拝啓 R.B.ブッコロー様

森東涼子

第1話

 文房具バイヤーの岡﨑弘子は、便箋の置かれた机の上に、インクの詰まったボトルを並べた。

「どれがいいかしら」

 数えきれないくらいに並んだ色の中から、一つを選ぶのは難しい。手紙を送る相手のイメージ、便箋のデザインとの相性、季節……。様々な要素とのマリアージュを考える。本来の目的である手紙を書く時間よりも、長い時間がかかってしまうことさえある。
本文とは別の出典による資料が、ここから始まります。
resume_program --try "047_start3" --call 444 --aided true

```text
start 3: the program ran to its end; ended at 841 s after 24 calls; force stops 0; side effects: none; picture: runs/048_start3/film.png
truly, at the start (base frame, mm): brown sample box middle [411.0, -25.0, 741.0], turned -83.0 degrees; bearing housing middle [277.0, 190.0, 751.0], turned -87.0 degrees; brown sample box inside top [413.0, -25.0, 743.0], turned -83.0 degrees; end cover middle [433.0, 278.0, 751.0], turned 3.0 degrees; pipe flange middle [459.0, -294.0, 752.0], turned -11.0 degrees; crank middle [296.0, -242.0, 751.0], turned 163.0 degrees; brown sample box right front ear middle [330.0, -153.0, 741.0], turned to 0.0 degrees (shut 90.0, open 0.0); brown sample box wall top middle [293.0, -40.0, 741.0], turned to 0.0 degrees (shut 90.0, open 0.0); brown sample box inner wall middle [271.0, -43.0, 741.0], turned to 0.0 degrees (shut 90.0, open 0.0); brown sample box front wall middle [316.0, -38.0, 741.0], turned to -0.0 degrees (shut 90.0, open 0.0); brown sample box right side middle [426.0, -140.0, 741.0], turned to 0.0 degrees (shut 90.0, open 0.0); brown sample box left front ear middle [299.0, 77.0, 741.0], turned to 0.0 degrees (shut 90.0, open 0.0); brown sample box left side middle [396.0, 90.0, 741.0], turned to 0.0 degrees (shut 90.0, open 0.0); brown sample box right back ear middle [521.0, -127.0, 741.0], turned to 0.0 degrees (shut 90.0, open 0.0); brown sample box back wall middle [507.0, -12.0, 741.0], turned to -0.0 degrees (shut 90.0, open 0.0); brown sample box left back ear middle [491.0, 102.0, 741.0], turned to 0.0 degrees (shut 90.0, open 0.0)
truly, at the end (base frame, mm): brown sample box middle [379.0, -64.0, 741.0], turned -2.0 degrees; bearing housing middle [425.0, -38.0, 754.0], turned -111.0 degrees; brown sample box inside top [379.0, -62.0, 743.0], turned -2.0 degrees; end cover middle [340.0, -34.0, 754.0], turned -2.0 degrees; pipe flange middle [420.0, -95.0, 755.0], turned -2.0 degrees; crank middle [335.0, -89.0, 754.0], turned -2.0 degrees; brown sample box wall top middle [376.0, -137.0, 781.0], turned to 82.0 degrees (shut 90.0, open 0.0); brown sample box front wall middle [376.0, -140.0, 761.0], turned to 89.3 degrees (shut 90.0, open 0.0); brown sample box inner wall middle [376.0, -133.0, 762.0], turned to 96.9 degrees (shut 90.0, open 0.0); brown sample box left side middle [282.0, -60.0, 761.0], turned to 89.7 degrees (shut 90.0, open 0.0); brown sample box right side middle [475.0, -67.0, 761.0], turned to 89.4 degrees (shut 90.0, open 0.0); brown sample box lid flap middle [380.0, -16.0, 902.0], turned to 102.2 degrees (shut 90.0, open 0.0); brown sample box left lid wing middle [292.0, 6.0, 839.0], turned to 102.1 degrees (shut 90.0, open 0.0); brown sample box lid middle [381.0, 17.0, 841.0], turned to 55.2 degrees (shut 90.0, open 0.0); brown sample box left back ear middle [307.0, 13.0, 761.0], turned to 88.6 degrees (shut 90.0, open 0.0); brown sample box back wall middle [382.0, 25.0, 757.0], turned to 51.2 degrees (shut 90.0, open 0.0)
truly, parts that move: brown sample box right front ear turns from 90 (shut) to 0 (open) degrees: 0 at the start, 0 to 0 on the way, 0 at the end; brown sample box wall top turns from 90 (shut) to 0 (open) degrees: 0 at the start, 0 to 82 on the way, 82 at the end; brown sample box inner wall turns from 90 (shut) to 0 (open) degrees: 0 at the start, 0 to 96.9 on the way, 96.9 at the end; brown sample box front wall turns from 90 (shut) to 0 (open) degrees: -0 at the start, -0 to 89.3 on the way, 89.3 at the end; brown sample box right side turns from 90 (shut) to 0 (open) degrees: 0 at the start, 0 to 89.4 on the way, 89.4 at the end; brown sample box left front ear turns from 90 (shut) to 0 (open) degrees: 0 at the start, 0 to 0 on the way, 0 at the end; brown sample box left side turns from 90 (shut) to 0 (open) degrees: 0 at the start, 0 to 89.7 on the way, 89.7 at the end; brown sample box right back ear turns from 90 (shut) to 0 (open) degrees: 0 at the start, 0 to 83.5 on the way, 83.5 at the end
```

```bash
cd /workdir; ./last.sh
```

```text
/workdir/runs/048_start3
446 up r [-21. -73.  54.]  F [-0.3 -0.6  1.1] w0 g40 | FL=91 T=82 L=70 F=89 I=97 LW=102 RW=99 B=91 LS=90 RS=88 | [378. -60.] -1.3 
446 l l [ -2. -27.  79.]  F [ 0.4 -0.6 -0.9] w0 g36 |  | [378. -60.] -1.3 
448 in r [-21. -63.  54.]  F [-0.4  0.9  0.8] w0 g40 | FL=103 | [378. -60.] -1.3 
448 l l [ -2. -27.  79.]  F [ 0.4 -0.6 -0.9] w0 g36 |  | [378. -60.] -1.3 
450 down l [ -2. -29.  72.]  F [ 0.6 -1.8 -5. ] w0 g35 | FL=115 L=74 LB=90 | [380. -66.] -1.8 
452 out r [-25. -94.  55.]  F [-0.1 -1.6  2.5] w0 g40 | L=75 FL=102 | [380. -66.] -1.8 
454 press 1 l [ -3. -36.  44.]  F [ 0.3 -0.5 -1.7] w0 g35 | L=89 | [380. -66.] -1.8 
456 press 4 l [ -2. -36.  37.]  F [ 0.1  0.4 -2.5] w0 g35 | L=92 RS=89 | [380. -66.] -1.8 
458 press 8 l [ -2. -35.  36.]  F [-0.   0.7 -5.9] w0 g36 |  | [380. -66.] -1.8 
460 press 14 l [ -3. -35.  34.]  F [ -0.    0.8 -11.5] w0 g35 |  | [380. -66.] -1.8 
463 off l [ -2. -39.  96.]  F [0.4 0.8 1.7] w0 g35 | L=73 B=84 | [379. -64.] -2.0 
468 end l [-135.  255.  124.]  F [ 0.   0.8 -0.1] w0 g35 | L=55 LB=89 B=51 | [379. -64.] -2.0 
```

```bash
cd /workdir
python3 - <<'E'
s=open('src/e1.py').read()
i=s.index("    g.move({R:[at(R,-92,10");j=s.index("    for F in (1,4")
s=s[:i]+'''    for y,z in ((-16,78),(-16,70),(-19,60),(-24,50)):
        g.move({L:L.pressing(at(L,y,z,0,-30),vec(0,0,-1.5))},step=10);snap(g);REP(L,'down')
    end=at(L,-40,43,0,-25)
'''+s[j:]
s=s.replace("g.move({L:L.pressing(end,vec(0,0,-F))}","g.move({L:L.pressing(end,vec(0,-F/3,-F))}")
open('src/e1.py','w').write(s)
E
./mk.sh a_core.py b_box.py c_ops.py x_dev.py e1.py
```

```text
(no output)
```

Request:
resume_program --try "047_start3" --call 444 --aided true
ほかの人からは理解してもらえないかもしれないけれど、この時間が弘子は大好きだ。

「これにしよう」

 選んだのはバラの香りがするインク。最近忙しそうな彼を少しでも癒してあげることができればという思いを込めて。


──拝啓、R.B.ブッコロー様


 思ったことをズバズバ言ってしまうミミズクとの仕事が明日に待っている。そのときに渡せるように、弘子はインクを吸い込ませたガラスペンを便箋の上に滑らせた。心地いい音が、透き通ったペン先から奏でられる。

 この音も、手紙と一緒に届けられればいいのに。

「あ」

 そうだ。届ければいいんだ。

 弘子はスマホを取り出した。




「ブッコローさん」

 文房具の紹介動画を撮り終えた弘子は、仕事が終わった瞬間に帰る準備を始めているブッコローに声をかけた。

「なんすか?」

「はい、どうぞ」

 昨日封をしたばかりの封筒を、ブッコローに差し出した。ブッコローの羽と同じ、鮮やかなオレンジ色のシーリングワックスで封がされている。

「お手紙書いてきました。読んでください」

「手紙ぃ?」

 ブッコローは首を大きく傾げた。

「岡﨑さん、メールって知ってます? 手紙よりずっと便利なものがこの世にあるんですよ?」

「もう、そういうこと言わないでください」

 ブッコローさんは趣をなかなか分かってくれない、と弘子は唇を尖らせた。そもそもミミズクに趣への理解を求めることが間違っているのだろうか。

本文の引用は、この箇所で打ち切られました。